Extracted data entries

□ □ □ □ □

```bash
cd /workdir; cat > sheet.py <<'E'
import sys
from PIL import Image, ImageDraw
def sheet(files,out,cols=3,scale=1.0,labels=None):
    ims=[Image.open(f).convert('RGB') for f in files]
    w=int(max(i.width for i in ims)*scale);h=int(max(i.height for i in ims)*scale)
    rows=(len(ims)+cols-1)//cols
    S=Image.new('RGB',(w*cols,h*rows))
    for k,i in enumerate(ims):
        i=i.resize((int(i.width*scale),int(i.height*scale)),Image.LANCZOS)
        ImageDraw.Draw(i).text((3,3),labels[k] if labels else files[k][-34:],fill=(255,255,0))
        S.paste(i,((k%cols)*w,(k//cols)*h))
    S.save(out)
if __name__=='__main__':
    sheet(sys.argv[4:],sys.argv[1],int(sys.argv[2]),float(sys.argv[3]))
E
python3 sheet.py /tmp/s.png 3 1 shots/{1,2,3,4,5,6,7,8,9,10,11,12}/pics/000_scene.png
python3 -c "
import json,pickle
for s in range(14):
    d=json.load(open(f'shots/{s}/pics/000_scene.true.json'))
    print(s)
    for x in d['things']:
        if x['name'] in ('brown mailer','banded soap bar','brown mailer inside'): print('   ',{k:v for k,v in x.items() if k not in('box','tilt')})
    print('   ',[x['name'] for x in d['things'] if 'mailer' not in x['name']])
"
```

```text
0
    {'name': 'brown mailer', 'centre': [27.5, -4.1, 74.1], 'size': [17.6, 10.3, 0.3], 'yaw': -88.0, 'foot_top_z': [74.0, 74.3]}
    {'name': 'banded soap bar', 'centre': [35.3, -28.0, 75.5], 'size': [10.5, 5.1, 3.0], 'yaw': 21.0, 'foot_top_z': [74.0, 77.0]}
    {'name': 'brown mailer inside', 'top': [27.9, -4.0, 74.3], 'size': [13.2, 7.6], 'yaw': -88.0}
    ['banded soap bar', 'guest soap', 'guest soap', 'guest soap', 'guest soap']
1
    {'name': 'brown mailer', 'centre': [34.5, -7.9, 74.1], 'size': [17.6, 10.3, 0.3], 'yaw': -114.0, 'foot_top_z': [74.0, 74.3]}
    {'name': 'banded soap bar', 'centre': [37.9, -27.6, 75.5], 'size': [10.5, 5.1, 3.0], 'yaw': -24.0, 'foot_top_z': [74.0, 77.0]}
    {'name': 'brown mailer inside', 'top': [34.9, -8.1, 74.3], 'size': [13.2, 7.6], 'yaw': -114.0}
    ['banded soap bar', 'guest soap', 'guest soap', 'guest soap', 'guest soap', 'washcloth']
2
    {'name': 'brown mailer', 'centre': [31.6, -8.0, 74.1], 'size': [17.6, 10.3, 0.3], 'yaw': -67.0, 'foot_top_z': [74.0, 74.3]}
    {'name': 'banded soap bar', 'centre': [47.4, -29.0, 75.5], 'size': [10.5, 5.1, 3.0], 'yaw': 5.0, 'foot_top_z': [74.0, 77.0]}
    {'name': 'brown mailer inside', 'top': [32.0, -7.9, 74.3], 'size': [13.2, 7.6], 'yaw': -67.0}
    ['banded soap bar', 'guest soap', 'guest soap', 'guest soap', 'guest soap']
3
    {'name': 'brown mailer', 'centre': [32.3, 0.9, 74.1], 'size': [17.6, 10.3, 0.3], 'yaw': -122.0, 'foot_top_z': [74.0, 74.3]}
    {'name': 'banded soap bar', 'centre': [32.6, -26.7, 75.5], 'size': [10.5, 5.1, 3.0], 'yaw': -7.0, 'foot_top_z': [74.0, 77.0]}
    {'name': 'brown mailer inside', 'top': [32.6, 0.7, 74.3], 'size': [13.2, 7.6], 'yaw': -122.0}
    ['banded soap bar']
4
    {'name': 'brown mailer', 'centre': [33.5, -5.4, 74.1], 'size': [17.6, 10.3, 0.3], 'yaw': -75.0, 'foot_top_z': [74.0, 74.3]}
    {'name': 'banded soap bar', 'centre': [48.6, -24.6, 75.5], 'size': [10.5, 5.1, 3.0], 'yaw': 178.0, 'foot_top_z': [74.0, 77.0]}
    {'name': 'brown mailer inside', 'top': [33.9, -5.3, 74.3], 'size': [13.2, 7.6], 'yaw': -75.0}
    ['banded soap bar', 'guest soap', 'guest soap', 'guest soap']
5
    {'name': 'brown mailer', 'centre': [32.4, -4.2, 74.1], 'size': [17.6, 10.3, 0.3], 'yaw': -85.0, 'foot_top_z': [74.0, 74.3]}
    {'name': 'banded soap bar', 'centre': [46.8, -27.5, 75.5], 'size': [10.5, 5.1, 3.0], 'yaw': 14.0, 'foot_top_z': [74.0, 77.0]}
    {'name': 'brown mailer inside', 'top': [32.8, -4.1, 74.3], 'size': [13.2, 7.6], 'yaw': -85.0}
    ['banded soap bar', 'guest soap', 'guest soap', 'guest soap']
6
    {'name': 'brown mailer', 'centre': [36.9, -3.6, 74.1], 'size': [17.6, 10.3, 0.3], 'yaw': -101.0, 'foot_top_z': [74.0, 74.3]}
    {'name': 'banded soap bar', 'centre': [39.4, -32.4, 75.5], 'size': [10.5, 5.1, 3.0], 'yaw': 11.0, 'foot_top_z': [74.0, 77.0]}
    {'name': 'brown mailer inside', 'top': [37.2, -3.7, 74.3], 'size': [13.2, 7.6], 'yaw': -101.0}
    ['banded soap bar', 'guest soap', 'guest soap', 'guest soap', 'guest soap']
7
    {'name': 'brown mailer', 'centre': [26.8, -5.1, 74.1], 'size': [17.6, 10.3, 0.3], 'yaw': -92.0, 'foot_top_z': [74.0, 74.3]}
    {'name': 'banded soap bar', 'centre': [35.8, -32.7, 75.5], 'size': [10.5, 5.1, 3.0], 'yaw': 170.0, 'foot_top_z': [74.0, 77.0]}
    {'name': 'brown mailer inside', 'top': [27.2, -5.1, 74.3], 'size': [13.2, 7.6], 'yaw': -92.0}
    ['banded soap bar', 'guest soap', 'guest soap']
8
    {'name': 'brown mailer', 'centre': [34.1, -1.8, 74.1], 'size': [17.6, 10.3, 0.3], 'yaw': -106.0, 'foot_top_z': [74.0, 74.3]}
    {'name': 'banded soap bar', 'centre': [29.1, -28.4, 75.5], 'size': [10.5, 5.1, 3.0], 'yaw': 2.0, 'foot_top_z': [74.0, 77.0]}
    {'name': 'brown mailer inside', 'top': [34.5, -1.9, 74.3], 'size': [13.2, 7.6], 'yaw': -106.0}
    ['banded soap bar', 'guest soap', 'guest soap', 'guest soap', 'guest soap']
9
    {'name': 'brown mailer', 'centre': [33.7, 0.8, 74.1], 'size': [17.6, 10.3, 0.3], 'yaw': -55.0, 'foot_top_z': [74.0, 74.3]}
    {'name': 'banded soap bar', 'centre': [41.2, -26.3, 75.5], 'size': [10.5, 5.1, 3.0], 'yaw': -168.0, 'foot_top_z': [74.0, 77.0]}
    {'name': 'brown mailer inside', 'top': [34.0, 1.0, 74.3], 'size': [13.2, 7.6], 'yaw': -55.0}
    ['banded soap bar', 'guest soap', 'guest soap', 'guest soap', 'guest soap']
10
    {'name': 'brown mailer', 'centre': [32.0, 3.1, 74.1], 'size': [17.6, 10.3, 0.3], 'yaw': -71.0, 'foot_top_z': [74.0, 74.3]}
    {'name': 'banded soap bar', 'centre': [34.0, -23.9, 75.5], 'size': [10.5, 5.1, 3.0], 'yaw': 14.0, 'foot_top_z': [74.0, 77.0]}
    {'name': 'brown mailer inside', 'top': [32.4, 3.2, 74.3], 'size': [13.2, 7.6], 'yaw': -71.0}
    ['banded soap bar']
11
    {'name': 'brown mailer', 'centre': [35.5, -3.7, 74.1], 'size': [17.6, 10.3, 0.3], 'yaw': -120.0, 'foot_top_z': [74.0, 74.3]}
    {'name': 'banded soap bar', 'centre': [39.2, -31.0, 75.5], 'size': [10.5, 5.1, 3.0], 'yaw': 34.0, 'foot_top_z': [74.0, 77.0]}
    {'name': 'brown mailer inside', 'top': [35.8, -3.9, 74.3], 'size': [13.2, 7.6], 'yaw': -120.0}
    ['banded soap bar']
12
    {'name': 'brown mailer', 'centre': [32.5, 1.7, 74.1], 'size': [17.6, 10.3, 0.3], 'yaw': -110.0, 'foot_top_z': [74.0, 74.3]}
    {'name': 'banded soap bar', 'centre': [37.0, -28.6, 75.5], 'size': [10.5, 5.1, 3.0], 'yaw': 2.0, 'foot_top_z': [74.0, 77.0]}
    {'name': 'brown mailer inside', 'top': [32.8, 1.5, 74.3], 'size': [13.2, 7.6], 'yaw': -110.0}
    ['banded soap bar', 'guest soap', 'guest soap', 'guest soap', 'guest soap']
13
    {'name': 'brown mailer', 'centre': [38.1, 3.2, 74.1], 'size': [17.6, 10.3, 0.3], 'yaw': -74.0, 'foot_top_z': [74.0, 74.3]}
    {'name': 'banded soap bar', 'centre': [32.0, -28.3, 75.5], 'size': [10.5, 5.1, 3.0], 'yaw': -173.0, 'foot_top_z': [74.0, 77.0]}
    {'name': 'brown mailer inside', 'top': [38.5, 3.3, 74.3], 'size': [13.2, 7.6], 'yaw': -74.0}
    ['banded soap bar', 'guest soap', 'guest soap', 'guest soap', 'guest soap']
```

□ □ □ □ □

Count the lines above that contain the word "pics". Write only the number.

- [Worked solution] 2